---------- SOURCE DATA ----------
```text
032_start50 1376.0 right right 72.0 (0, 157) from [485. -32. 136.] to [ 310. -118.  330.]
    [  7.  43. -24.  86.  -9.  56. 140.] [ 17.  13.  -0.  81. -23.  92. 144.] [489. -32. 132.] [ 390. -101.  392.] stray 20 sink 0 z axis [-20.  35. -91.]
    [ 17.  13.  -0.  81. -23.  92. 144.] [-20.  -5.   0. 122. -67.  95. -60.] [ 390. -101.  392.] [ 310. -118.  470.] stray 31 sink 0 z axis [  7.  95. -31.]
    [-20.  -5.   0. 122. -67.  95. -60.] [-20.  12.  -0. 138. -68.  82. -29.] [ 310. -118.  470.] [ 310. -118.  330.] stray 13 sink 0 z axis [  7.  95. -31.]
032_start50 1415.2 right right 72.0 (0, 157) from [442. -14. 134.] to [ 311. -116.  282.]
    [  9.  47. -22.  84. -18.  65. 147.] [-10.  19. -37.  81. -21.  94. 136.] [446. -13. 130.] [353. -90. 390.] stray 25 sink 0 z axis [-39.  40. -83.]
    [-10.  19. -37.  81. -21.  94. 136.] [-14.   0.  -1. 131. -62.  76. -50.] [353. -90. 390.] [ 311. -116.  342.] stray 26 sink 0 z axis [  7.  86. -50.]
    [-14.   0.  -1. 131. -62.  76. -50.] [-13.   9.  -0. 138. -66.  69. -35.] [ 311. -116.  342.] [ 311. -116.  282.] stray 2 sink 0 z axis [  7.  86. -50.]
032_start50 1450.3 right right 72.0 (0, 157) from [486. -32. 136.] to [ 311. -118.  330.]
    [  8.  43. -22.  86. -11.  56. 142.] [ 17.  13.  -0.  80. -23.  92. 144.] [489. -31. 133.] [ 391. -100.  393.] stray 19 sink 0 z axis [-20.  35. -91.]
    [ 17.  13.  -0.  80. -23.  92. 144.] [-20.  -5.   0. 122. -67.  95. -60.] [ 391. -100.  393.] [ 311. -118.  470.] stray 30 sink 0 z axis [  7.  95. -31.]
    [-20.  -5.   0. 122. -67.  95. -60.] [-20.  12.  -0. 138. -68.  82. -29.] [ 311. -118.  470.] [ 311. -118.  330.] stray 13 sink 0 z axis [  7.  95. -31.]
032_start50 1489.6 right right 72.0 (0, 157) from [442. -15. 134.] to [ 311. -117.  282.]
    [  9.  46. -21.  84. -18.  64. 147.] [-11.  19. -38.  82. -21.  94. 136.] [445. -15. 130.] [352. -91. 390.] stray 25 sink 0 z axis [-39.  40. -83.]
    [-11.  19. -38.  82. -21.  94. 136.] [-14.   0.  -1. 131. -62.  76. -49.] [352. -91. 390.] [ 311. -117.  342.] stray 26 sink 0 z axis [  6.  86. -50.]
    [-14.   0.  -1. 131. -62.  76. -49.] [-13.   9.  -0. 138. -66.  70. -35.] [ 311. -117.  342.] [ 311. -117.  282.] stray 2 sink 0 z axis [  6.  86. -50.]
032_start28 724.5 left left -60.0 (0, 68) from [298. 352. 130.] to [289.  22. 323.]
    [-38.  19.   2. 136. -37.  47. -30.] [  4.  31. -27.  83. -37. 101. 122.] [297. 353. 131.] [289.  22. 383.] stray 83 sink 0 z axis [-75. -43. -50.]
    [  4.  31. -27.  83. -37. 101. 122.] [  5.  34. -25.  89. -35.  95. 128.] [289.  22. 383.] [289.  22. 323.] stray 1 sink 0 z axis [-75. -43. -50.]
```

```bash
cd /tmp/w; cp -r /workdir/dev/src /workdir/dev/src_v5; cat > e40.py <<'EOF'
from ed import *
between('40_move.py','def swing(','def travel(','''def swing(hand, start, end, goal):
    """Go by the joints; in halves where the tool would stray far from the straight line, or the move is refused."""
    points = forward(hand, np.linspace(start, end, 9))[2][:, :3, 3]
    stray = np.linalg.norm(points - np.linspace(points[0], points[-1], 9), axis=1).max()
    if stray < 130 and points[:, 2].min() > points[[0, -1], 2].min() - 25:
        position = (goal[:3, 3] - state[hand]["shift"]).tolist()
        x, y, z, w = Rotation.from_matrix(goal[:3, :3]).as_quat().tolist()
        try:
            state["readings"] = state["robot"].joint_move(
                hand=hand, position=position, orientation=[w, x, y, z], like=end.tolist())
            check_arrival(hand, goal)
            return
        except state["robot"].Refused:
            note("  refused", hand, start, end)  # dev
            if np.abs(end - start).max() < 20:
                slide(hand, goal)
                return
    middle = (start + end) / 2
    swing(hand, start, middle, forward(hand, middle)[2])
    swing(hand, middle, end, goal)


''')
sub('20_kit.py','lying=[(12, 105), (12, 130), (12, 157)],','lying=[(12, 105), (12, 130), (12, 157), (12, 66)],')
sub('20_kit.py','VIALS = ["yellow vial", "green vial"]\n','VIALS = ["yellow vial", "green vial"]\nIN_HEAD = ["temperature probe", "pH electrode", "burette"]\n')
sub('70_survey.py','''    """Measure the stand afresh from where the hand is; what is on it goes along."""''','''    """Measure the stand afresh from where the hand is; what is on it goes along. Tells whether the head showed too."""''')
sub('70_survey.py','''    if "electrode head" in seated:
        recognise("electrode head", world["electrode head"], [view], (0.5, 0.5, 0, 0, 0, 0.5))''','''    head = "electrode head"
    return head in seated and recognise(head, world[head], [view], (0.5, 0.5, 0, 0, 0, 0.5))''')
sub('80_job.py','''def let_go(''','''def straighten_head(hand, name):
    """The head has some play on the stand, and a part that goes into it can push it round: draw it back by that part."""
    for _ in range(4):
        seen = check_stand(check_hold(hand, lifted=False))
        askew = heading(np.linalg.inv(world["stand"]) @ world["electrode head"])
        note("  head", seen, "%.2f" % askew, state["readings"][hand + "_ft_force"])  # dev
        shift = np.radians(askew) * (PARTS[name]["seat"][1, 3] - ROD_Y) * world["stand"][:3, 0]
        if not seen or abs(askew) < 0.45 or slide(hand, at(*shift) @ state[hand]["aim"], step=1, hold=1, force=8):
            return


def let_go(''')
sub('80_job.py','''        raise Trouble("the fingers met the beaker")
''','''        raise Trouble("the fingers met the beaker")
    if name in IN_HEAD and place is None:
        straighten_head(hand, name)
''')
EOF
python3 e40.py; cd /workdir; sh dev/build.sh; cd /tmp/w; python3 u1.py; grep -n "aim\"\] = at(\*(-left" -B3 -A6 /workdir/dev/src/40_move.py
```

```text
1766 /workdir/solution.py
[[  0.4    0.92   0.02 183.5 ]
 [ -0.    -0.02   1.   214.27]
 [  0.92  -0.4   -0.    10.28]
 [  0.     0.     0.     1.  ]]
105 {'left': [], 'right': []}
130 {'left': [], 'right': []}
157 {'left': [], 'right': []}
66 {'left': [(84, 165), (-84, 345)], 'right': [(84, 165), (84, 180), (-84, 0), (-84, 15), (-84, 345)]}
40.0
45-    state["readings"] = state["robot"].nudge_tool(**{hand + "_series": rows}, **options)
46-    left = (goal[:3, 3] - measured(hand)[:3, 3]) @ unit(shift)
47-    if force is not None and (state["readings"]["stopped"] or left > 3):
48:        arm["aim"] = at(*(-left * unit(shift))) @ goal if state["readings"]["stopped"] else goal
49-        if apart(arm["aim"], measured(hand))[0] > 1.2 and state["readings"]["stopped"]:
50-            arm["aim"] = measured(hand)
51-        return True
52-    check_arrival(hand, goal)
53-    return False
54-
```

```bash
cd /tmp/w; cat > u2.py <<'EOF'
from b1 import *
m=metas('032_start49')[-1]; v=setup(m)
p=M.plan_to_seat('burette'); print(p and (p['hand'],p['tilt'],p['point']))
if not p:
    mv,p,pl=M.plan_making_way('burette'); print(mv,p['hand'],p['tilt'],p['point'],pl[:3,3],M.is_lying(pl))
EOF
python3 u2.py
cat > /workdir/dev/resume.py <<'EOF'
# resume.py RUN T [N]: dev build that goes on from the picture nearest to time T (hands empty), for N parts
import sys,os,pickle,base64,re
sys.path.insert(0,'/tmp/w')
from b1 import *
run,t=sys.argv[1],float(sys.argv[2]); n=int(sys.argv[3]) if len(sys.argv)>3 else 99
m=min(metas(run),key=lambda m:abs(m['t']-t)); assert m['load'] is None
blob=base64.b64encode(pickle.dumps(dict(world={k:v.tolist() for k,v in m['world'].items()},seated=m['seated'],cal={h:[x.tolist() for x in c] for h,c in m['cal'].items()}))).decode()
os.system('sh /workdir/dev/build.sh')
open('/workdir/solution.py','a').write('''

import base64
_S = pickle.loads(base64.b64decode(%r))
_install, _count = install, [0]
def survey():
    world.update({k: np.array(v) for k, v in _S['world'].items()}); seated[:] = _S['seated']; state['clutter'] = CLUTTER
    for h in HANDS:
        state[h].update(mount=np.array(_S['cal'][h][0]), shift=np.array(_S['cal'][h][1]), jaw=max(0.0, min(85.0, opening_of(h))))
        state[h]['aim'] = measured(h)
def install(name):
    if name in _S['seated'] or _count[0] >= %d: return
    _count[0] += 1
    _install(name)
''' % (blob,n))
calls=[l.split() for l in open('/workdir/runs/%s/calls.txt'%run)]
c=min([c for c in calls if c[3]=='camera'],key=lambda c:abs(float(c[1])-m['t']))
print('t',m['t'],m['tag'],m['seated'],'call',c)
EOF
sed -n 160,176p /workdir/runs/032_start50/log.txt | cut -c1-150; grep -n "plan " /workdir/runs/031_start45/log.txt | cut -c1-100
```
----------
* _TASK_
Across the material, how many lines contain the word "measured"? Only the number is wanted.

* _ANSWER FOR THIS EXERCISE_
4